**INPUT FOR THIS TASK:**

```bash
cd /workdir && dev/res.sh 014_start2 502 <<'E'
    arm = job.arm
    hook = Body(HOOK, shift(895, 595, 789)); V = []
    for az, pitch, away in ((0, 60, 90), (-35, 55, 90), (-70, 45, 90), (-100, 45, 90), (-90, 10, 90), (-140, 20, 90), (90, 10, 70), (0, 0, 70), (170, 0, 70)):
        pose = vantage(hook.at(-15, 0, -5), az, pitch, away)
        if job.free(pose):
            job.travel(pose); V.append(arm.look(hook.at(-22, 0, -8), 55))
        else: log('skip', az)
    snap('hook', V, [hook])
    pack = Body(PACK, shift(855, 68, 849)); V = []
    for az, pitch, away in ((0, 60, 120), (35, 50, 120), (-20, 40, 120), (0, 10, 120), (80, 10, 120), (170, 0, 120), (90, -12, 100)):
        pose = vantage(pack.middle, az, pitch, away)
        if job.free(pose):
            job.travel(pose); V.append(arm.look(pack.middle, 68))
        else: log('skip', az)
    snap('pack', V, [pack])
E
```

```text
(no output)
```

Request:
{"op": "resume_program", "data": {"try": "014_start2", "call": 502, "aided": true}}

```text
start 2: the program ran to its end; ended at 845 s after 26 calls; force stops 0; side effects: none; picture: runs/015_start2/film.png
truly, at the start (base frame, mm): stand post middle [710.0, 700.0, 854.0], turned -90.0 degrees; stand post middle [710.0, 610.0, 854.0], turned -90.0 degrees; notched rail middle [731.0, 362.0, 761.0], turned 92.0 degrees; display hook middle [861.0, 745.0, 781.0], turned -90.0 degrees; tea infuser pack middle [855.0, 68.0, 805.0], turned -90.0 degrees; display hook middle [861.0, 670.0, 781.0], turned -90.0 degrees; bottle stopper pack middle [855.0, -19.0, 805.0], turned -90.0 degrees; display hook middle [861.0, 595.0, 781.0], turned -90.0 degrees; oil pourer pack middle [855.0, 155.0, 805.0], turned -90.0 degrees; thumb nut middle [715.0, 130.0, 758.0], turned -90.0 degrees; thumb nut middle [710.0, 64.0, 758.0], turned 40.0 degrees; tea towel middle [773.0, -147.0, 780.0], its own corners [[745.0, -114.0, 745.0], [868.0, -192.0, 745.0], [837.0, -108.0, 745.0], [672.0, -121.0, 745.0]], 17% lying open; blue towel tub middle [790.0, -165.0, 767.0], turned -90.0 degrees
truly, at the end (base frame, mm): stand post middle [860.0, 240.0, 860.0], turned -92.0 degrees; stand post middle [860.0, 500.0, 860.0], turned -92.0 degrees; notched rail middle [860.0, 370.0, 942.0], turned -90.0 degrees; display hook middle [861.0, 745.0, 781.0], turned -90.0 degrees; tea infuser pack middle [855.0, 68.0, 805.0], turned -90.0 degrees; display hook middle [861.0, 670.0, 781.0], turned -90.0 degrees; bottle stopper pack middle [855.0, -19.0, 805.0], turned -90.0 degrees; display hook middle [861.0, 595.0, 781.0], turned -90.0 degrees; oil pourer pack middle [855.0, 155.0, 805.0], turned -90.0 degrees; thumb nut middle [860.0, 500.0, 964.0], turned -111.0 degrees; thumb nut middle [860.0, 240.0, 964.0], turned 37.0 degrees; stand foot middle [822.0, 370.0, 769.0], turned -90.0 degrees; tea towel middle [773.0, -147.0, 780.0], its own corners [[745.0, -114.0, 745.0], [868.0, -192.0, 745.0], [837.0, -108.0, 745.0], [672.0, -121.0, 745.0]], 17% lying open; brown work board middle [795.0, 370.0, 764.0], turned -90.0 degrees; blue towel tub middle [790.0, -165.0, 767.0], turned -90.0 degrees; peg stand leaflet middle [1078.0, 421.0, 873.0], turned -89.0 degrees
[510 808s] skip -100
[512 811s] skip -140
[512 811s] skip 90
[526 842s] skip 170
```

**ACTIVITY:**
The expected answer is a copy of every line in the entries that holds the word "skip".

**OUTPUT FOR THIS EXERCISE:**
        else: log('skip', az)
        else: log('skip', az)
[510 808s] skip -100
[512 811s] skip -140
[512 811s] skip 90
[526 842s] skip 170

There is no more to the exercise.